I shake her. “Dandelion. Now!” I gesture to a soldier who takes her and turn my back so I don’t have to see her struggle against him as he drags her away. I hit the call button on a number I’ve never used. One my grandfather passed along.
Favors are carried down from generation to generation. And my grandfather had helped Franco Benedetti when he ran this city. Franco’s dead now and has been for years, but this successor will answer this call.
“Who is this?” says the man who picks up on the second ring.
“Amadeo Caballero, Humberto Caballero’s grandson. I need Dominic Benedetti.”
A long silence follows, then footsteps.
“Amadeo. This is Dominic Benedetti. How can I help you?”
* * *
I textthe address of the penthouse to Bruno and make my way down on the elevator. Just as I step out of the building and head toward the last SUV with its lone driver, four more SUVs pull up. Dominic works fast. One circles around ahead of us, and my driver follows while the other three tail us.
Those men weren’t cops or any arm of any legal establishment. They were Lucien Russo’s men. Or at least men Russo most likely borrowed from one of his associates. It was done to distract us. To separate us. He couldn’t kill us outright. Not so publicly.
Vittoria’s panicked words repeat in my head, her worried face swimming before my eyes.
They’re going to kill him.
They’re going to try. I know that.
I grit my teeth. At least Dominic with all this contacts in the city was able to learn where the entourage was headed. We ride fast to the location my brother has been taken to. I don’t let myself think about being too late. I can’t.

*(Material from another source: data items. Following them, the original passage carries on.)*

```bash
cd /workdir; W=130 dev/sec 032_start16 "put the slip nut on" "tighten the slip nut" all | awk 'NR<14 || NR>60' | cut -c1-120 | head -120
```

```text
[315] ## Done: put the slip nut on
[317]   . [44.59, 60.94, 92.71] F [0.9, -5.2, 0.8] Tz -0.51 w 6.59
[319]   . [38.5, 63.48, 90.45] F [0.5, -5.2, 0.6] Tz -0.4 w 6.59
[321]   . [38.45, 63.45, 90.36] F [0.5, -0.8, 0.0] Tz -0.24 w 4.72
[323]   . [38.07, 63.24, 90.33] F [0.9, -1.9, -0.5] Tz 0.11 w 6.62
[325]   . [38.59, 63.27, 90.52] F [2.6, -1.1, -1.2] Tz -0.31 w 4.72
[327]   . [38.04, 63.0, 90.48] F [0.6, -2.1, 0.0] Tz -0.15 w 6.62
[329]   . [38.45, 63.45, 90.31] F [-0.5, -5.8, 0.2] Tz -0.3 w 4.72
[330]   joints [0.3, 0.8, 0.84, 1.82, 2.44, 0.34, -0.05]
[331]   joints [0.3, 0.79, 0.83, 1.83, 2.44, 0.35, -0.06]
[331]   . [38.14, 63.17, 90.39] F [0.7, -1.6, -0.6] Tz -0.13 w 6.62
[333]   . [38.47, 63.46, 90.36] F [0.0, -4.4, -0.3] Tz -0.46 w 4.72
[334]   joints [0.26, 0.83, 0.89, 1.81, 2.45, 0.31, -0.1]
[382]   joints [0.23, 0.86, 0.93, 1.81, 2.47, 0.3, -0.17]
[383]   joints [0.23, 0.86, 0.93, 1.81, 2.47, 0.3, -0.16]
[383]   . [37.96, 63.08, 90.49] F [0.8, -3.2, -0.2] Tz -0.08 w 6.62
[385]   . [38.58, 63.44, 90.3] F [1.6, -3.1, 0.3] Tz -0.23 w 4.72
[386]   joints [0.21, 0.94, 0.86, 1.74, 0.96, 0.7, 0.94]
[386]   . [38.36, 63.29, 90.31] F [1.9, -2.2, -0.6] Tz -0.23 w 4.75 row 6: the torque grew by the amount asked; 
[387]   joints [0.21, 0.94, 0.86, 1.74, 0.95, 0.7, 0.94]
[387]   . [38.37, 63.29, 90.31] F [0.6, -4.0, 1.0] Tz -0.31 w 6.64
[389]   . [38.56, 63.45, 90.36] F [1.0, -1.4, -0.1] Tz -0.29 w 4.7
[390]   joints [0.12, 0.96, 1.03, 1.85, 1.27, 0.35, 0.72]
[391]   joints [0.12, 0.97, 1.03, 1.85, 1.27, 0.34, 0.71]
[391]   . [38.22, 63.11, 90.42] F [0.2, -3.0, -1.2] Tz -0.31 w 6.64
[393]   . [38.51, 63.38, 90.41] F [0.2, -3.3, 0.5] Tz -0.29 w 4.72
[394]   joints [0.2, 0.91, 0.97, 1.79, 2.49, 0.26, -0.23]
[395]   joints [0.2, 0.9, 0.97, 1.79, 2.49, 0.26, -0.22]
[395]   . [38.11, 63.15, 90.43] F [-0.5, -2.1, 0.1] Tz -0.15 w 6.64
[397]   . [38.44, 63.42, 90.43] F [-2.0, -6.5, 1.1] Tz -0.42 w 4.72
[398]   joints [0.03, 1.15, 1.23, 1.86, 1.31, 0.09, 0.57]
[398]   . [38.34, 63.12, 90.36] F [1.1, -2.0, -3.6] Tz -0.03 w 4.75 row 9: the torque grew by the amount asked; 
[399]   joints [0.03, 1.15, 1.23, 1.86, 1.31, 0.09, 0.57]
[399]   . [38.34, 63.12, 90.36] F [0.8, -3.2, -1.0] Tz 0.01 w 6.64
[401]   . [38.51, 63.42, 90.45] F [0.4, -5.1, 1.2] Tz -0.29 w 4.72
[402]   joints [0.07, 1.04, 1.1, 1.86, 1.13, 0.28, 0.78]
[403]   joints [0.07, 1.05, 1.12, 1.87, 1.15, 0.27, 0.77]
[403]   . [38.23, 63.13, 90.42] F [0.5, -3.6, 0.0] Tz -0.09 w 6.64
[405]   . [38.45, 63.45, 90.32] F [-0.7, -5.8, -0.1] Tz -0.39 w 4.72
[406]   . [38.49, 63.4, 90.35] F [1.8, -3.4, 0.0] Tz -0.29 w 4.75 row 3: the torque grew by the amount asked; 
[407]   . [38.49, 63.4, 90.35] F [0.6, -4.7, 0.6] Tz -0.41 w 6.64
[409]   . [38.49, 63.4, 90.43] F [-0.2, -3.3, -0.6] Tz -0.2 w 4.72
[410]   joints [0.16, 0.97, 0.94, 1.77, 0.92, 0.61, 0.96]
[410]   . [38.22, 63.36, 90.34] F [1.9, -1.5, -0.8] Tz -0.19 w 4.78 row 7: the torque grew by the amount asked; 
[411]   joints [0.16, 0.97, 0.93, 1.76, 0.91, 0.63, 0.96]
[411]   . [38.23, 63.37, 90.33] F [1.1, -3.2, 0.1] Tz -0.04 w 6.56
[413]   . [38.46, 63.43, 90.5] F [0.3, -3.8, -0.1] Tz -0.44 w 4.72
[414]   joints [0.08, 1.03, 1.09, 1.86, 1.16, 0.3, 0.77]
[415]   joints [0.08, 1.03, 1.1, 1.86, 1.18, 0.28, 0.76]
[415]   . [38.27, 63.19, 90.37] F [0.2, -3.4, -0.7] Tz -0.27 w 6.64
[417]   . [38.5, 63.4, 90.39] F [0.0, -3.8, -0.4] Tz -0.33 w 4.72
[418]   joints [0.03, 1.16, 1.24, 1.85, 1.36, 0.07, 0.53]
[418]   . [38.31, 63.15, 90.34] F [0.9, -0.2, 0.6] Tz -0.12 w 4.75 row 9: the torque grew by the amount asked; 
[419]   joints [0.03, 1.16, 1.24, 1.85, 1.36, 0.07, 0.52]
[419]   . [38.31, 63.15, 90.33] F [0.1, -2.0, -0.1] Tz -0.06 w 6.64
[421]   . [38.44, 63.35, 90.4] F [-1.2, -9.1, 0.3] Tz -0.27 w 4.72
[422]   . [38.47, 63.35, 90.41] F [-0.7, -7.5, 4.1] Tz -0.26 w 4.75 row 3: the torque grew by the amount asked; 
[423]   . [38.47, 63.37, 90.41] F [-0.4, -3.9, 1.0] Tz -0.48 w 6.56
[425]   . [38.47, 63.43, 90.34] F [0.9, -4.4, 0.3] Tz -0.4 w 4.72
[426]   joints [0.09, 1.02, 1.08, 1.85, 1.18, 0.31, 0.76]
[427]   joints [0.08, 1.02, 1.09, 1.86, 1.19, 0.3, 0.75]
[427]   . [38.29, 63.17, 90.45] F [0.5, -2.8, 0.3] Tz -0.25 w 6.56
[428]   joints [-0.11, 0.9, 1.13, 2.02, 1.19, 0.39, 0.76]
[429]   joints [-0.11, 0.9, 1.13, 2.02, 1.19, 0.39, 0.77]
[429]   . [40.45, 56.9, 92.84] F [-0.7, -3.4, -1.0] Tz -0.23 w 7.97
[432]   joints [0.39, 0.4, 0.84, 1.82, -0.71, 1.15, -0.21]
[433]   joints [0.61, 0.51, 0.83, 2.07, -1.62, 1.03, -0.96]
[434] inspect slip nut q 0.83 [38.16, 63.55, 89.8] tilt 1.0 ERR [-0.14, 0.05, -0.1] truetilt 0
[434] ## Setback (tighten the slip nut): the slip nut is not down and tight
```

Over an hour later as we slow to enter the lot of the abandoned meat processing plant, I get a text from Dominic telling me to stay put. I watch as men dressed much like those who filed into the top floor of Russo Properties & Holdings to take my brother stalk close to the wall toward two separate entrances.
I don’t want to stay put. I want to be there. I want to put a fucking bullet into every one of the bastards who grabbed my brother.
I take my gun out of its holster and climb out of the vehicle. My driver does the same. Neither of us is wearing protective gear while Dominic’s men came dressed for war.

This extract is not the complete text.